Because the controller measures the key system parameters related to stress, it has allowed the facility to collect overfeed data (figure 3). Using ORP control, oxidant levels varied dramatically, and every overfeed resulted in elevated copper corrosion rates. When the new technology was used to control the oxidant feed, the average level of ORP in the system dropped, copper corrosion rates were reduced, and variation was almost eliminated.

Figure 4. Every Monday, when idle equipment was brought online, the microbial population increases. The monitoring and control technology automatically detects the increases and applies biocide in response to the level of bioactivity in the system.

Controlling Biological Fouling

Monday mornings were a source of stress at one Midwestern commercial building. During the summer, part of the HVAC system was shut down on weekends when the heat load on the building was low. When the employees returned to work on Monday morning, more cooling capacity was needed. During the idle periods, the bio-population increased in the offline equipment because biocides could not circulate through it.
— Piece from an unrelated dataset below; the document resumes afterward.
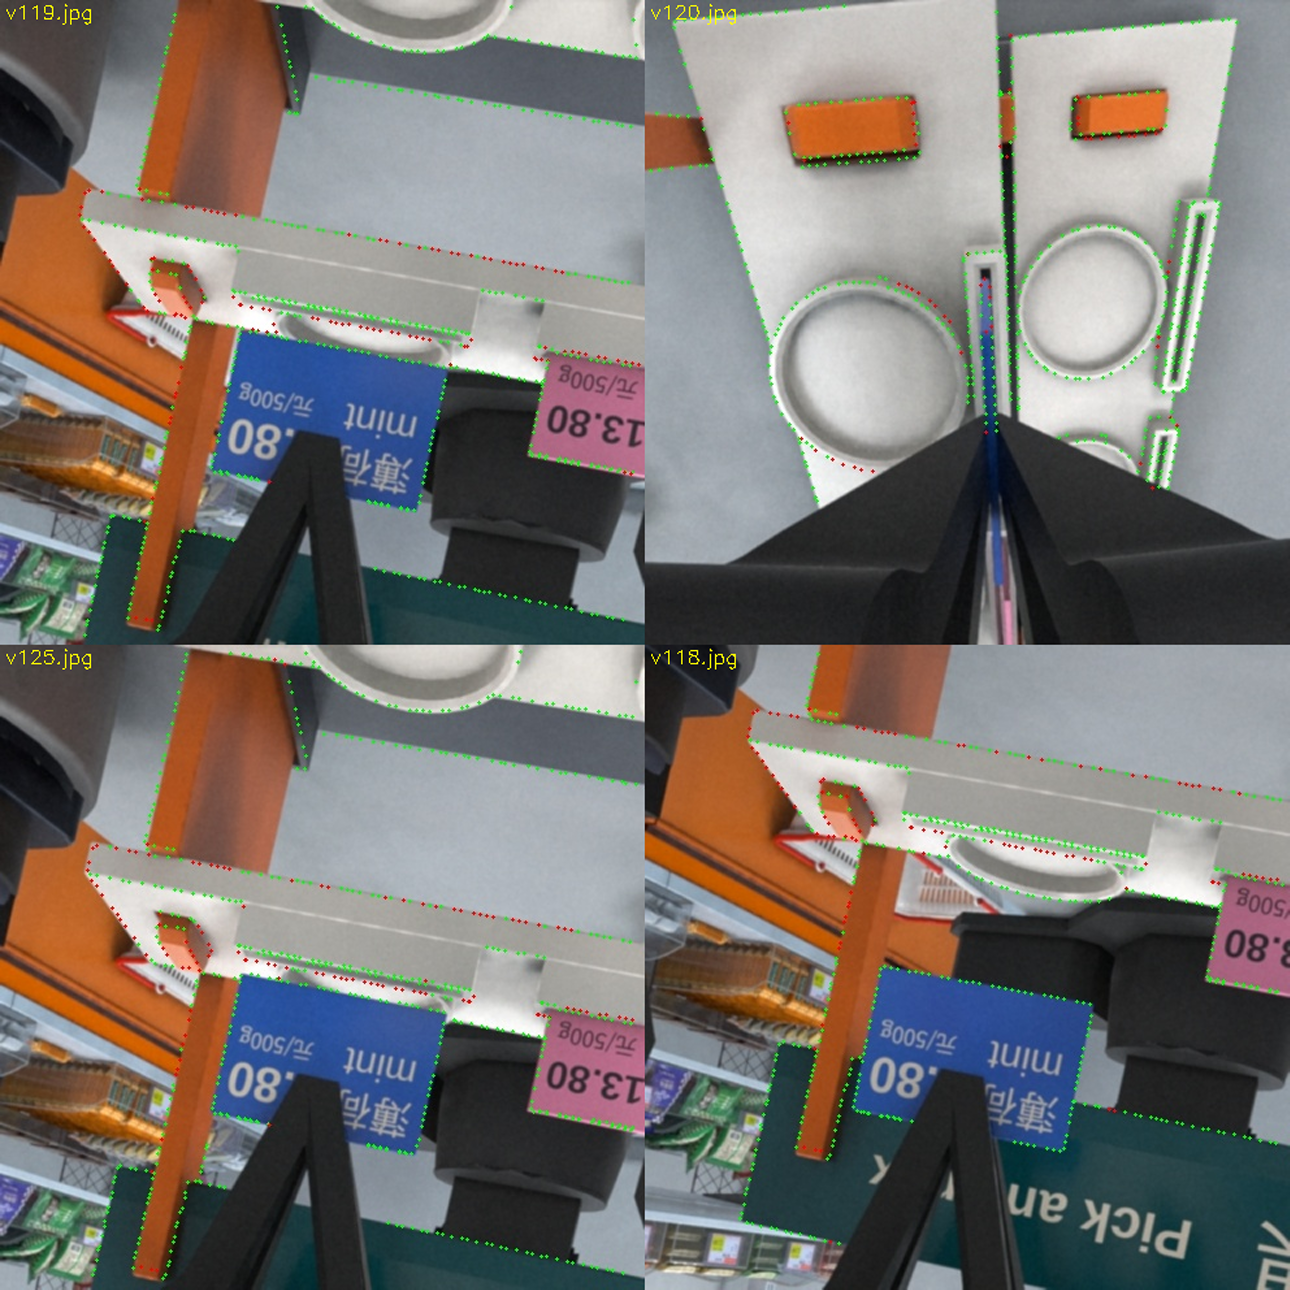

Without the ability to monitor sessile and planktonic bio-populations in real time and respond to changes as they happened, the facility focused its bio-control program on maintaining a sufficient oxidant residual in the system. However, this strategy wasted biocide and adversely impacted other elements of program control.

The facility installed the monitoring and control technology. Because the technology applies biocides based on the rate of change of bio-activity, it detects when an inflection point -- the point where the rate of increase or decrease in the bio-population changes -- has been reached (figure 4). Biocide overfeeds at the facility have been eliminated because only the amount needed for proper bio-control is applied. Changes in bio-population resulting from operational necessity are detected, and responses are made automatically. With the technology, the facility has been able to reduce operating costs and operational problems.

Improving Control

In addition to automatically monitoring and controlling cooling water systems, the water treatment control technology allows users to monitor all treated systems from one location in a consistent format using Web-based performance summaries, data dashboards and service reports. Additionally, the technology's alarm and notification capabilities can keep key personnel informed of program status and control actions through text messages and e-mail.

With continuous, real-time measurement, automatic control, sophisticated diagnostic capabilities and comprehensive data acquisition and analysis, the new technology is an effective tool that can be used to identify efficiency improvements, solve problems and improve control in cooling water systems.